Brown v. Alter

146 N.E. 691, 251 Mass. 223, 38 A.L.R. 1036, 1925 Mass. LEXIS 1021
CourtMassachusetts Supreme Judicial Court
DecidedFebruary 24, 1925
StatusPublished
Cited by22 cases

This text of 146 N.E. 691 (Brown v. Alter) is published on Counsel Stack Legal Research, covering Massachusetts Supreme Judicial Court primary law. Counsel Stack provides free access to over 12 million legal documents including statutes, case law, regulations, and constitutions.

Bluebook
Brown v. Alter, 146 N.E. 691, 251 Mass. 223, 38 A.L.R. 1036, 1925 Mass. LEXIS 1021 (Mass. 1925).

Opinion

Rugg, C.J.

This is an action of tort to recover damages sustained by the plaintiff through the collision at intersecting streets of an automobile owned and driven by him with another automobile owned and driven by the defendant. The automobile of the defendant was not registered and he had no license as an operator. The jury were instructed that the defendant at the time of the collision was an outlaw [224]*224and trespasser on the highway, and that his automobile was a nuisance, and that they need not consider whether the plaintiff was guilty of gross negligence or of wilful misconduct. In answer to a special question, the jury found that want of due care on the part of the plaintiff contributed directly to his damage. Thereupon a verdict was directed for the defendant. The correctness of this ruling is reported for our determination.

The automobile of the defendant must be assumed to have been a nuisance on the highway, since it was not registered in conformity to our statutes.

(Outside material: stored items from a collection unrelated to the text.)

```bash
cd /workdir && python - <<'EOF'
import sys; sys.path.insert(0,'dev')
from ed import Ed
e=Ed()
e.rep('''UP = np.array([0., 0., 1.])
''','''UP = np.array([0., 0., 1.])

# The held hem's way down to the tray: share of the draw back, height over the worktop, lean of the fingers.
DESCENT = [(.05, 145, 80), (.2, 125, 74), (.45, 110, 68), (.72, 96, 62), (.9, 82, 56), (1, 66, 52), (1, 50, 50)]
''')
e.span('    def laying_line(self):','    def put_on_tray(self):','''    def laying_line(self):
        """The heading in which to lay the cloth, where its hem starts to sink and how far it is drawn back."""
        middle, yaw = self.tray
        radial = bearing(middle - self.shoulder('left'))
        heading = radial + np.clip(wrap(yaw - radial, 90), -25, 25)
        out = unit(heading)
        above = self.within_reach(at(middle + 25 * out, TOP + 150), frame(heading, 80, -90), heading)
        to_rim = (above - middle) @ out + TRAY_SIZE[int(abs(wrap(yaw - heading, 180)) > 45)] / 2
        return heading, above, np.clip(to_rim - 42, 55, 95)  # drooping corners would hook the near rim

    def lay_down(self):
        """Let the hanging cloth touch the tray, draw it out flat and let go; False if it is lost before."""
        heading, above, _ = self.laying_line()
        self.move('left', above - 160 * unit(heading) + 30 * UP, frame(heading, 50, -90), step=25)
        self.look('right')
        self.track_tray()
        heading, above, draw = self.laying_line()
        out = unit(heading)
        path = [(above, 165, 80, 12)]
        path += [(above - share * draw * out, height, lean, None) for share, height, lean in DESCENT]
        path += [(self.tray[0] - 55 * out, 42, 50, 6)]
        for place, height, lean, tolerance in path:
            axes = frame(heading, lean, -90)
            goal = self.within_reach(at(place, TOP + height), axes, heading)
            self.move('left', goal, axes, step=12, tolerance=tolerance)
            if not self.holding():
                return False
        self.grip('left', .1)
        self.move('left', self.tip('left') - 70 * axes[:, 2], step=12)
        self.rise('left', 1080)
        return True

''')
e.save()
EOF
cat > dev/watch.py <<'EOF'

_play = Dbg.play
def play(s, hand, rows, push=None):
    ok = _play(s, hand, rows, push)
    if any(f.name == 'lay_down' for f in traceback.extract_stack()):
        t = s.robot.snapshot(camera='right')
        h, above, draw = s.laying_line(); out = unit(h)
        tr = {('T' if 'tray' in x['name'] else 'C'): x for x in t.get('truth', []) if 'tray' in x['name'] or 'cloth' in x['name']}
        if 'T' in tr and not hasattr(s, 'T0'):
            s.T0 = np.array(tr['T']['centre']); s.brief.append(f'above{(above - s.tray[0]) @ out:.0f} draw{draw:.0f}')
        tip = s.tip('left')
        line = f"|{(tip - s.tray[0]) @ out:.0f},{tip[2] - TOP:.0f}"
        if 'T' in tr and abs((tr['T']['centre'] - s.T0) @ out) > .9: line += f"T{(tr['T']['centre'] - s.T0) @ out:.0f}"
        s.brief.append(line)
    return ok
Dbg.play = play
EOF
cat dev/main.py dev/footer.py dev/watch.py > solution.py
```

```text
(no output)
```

Dudley v. Northampton Street Railway, 202 Mass. 443. Dean v. Boston Elevated Railway, 217 Mass. 495. Gondek v. Cudahy Packing Co. 233 Mass. 105, 110. Washburn v. Union Freight Railway, 247 Mass. 414. That fact has important effects upon the rights of the defendant to recover for injuries done him by others. The plaintiff as a traveller on the highway cannot recover of the defendant for damage caused by a nuisance maintained on the highway without showing that his own want of care did not directly contribute to that damage. This is the rule of our own cases. The question was clearly decided in Smith v. Smith, 2 Pick. 621. It has been followed in Parker v. Adams, 12 Met. 415, and Sherman v. Fall River Iron Works Co. 2 Allen, 524, 526. Doubtless it has been accepted without question as a settled principle in the trial of many causes. Practical experience has established it as a custom regulating conduct. It seems to us to be supported by the great weight of authority. Parker v. Union Woolen Co. 42 Conn. 399, 402. Mayor & City Council of Baltimore v. Marriott, 9 Md. 160, 176. Irwin v. Sprigg, 6 Gill, 200, 205. Crommelin v. Coxe, 30 Ala. 318, 329. Butterfield v. Forrester, 11 East, 60. Congreve v. Smith, 18 N. Y. 79. Clifford v. Dam, 81 N. Y. 52, 57.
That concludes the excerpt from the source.